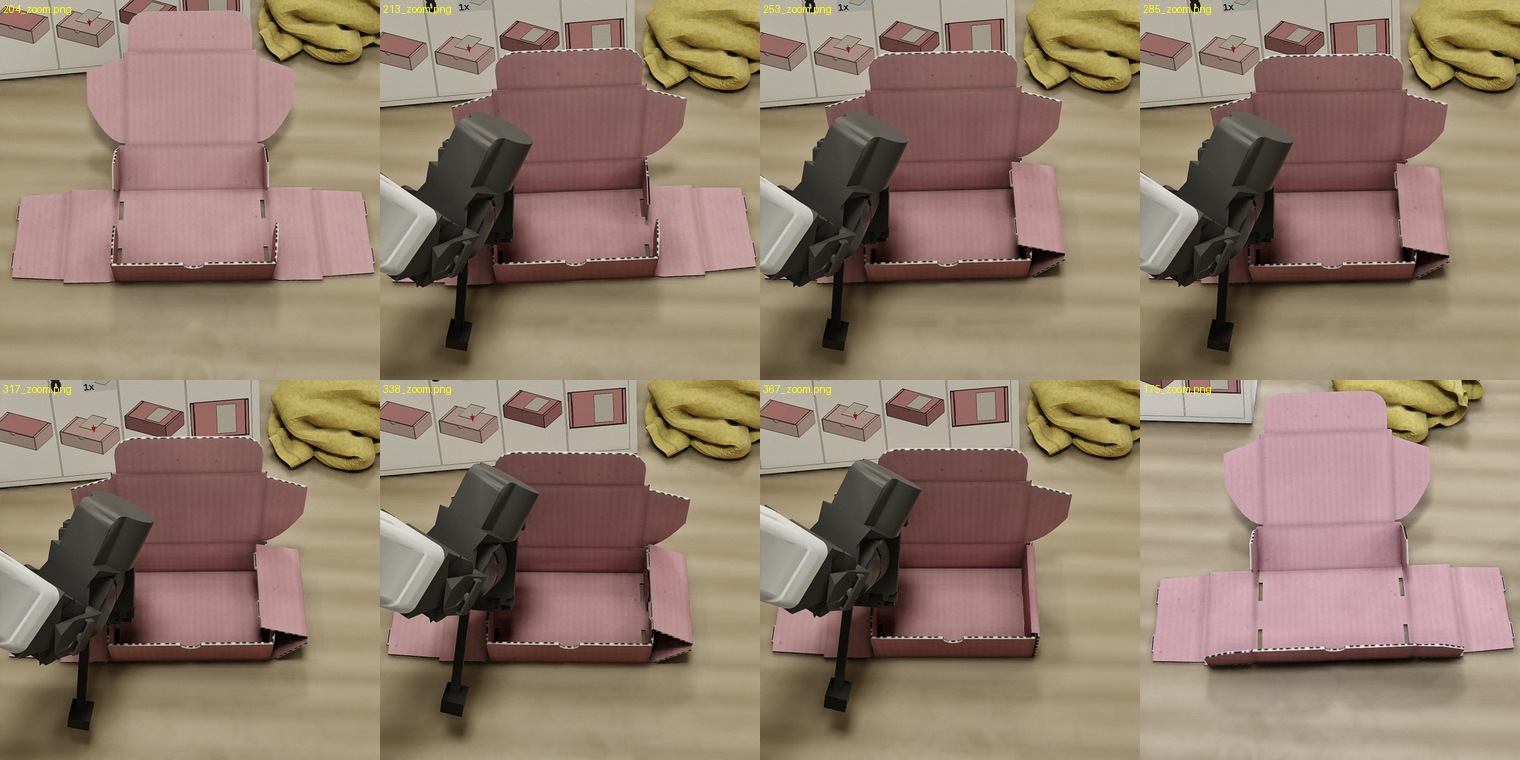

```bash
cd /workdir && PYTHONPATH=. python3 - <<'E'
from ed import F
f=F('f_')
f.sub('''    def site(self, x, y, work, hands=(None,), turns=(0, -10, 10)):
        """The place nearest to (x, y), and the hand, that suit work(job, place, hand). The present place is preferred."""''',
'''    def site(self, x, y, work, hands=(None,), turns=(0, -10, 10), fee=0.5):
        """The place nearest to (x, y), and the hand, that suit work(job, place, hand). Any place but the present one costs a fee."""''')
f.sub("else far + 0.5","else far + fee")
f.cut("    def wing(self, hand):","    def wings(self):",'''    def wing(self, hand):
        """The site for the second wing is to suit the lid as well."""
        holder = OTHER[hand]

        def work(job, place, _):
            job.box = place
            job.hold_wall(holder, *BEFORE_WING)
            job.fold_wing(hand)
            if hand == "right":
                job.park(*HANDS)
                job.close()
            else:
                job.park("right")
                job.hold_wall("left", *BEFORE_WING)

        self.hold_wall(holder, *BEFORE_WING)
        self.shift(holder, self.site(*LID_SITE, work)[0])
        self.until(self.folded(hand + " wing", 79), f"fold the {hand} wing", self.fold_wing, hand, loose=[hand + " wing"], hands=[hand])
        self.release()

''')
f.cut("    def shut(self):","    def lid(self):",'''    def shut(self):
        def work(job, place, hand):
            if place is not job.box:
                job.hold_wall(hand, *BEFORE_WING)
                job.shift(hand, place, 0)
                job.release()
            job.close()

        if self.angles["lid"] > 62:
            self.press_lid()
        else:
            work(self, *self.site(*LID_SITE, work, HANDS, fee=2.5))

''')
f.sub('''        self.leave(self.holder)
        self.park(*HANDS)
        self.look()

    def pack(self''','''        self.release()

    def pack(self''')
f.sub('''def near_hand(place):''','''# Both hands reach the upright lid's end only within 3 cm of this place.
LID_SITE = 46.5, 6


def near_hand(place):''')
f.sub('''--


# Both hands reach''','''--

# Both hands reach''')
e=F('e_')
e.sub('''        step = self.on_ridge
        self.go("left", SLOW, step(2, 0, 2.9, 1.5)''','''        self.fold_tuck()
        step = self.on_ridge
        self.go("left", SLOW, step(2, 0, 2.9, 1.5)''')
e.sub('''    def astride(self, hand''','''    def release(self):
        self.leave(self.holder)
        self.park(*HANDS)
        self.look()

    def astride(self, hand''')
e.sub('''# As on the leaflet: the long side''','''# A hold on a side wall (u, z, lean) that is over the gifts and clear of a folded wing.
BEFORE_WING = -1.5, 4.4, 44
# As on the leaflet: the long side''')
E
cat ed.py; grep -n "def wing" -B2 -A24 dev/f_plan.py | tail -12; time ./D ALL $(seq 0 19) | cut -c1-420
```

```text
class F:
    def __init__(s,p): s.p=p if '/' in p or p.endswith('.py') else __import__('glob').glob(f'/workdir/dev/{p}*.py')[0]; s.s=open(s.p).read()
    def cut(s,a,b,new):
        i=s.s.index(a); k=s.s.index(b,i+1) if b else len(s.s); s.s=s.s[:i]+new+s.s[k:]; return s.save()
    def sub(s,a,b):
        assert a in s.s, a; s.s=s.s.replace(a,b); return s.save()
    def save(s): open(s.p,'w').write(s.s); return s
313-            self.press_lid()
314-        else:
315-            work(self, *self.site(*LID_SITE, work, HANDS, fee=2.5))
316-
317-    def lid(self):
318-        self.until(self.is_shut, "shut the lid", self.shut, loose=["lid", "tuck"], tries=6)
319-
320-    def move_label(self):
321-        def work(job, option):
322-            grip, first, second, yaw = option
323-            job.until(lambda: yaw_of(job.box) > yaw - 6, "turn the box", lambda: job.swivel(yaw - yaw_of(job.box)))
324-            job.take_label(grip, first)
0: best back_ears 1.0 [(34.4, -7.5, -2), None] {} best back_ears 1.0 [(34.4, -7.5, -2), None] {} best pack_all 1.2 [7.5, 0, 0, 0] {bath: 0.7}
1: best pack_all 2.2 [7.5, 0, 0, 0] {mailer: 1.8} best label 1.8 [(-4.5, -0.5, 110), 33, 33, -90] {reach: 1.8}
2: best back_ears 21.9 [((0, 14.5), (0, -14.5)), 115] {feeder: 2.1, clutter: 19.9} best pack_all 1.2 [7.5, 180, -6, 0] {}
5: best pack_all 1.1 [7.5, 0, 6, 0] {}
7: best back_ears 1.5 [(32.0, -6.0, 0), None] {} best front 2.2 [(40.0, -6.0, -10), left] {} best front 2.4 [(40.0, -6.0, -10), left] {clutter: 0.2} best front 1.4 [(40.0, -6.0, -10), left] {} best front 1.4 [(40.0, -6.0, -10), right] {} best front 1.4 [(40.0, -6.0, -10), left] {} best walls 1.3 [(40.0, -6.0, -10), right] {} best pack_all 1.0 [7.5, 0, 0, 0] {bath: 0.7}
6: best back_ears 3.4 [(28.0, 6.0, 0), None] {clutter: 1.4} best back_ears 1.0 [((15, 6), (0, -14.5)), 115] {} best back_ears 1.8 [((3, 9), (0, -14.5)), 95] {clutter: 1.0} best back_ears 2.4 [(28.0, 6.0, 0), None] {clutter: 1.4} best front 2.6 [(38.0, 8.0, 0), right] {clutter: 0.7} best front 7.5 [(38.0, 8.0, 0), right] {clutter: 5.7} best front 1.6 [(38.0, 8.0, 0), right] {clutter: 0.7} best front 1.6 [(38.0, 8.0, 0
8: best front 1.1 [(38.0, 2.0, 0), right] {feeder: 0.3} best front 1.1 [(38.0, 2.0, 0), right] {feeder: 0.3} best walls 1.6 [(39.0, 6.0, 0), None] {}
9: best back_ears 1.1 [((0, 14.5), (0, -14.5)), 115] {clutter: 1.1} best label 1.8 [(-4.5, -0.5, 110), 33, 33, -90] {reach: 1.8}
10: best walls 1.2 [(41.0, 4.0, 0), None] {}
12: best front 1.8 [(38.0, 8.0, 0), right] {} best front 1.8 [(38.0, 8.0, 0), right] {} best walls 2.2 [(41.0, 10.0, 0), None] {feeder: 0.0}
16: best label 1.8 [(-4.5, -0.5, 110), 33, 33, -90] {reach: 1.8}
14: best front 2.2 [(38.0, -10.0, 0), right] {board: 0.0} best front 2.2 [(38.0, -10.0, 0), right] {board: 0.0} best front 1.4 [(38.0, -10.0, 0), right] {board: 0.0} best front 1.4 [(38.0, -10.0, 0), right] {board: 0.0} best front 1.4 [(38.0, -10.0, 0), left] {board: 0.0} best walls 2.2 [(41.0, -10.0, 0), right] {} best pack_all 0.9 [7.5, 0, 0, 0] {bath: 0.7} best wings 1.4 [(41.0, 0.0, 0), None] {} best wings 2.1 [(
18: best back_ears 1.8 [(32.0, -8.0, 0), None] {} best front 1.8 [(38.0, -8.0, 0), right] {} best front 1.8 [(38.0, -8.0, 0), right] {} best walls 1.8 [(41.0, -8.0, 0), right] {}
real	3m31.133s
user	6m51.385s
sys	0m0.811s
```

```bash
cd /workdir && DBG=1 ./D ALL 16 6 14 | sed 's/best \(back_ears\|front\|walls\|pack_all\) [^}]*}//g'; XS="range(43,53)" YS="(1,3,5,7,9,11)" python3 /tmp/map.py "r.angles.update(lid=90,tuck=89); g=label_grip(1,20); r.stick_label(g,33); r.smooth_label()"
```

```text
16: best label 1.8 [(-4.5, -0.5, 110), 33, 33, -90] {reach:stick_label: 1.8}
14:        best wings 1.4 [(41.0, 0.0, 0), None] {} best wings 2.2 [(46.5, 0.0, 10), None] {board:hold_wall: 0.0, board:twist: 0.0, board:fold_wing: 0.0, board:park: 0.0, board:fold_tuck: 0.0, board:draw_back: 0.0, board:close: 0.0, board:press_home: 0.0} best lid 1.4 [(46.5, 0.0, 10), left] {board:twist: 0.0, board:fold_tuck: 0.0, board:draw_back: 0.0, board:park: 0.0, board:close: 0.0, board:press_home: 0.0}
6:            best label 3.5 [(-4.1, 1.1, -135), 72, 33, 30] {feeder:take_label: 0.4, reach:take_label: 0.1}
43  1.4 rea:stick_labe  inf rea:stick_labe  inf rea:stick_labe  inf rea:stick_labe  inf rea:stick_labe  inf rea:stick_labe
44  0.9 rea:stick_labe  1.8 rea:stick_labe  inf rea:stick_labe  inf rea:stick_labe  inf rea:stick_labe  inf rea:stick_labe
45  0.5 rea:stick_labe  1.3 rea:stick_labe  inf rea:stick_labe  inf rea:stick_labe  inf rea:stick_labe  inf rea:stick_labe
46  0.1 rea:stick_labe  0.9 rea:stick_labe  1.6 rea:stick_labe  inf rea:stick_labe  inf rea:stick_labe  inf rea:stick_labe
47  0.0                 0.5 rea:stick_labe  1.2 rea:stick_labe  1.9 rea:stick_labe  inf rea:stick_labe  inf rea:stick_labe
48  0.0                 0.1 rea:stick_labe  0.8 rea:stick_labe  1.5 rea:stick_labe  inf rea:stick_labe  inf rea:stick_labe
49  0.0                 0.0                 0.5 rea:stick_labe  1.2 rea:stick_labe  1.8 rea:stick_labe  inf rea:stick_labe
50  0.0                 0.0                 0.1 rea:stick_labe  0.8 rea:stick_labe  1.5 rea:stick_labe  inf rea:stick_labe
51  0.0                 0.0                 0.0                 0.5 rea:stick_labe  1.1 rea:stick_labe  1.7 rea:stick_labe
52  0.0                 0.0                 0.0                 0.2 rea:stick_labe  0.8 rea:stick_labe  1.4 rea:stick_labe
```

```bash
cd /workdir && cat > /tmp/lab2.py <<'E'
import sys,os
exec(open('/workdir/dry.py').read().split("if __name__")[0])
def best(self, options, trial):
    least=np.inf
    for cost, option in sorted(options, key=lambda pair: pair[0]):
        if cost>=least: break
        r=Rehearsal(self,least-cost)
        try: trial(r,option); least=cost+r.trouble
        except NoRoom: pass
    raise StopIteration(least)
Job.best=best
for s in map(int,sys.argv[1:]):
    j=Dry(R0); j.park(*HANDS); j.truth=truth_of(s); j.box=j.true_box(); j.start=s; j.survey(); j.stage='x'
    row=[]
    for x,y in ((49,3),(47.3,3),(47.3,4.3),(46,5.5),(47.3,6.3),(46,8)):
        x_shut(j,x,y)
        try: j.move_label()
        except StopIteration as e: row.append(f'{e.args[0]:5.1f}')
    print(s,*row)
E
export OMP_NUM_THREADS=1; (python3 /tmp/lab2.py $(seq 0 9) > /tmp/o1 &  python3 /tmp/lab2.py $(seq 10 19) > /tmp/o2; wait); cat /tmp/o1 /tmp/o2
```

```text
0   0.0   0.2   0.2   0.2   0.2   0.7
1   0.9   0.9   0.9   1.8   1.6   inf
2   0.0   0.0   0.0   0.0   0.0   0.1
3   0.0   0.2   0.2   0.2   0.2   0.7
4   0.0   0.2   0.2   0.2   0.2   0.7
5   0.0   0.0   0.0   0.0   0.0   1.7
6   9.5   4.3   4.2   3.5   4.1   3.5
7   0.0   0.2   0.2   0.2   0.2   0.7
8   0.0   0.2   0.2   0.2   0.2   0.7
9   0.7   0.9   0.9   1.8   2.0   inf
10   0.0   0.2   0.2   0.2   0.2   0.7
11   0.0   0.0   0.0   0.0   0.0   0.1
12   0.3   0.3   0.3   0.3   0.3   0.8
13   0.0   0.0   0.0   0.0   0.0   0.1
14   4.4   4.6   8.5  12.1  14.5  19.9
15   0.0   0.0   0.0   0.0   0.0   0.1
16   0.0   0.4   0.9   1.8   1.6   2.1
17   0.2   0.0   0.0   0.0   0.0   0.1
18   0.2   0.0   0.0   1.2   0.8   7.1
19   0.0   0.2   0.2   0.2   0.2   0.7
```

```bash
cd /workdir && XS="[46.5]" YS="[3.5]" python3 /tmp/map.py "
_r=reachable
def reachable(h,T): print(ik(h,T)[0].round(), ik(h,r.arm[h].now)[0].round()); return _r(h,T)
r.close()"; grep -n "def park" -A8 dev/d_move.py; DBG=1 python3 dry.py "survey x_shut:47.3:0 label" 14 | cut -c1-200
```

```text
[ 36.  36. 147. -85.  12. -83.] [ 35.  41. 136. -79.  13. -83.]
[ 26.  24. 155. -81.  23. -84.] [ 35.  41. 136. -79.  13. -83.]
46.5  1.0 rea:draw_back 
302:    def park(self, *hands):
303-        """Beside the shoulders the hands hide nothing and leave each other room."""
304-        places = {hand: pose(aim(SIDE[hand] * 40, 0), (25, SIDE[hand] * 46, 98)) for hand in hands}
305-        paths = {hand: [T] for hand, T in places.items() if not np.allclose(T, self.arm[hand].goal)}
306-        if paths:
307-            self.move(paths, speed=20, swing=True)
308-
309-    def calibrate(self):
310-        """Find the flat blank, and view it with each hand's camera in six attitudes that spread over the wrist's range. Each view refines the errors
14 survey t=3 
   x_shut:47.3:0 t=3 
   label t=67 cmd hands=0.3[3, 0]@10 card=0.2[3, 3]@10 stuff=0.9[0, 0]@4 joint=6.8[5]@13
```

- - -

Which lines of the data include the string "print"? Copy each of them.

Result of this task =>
    print(s,*row)
def reachable(h,T): print(ik(h,T)[0].round(), ik(h,r.arm[h].now)[0].round()); return _r(h,T)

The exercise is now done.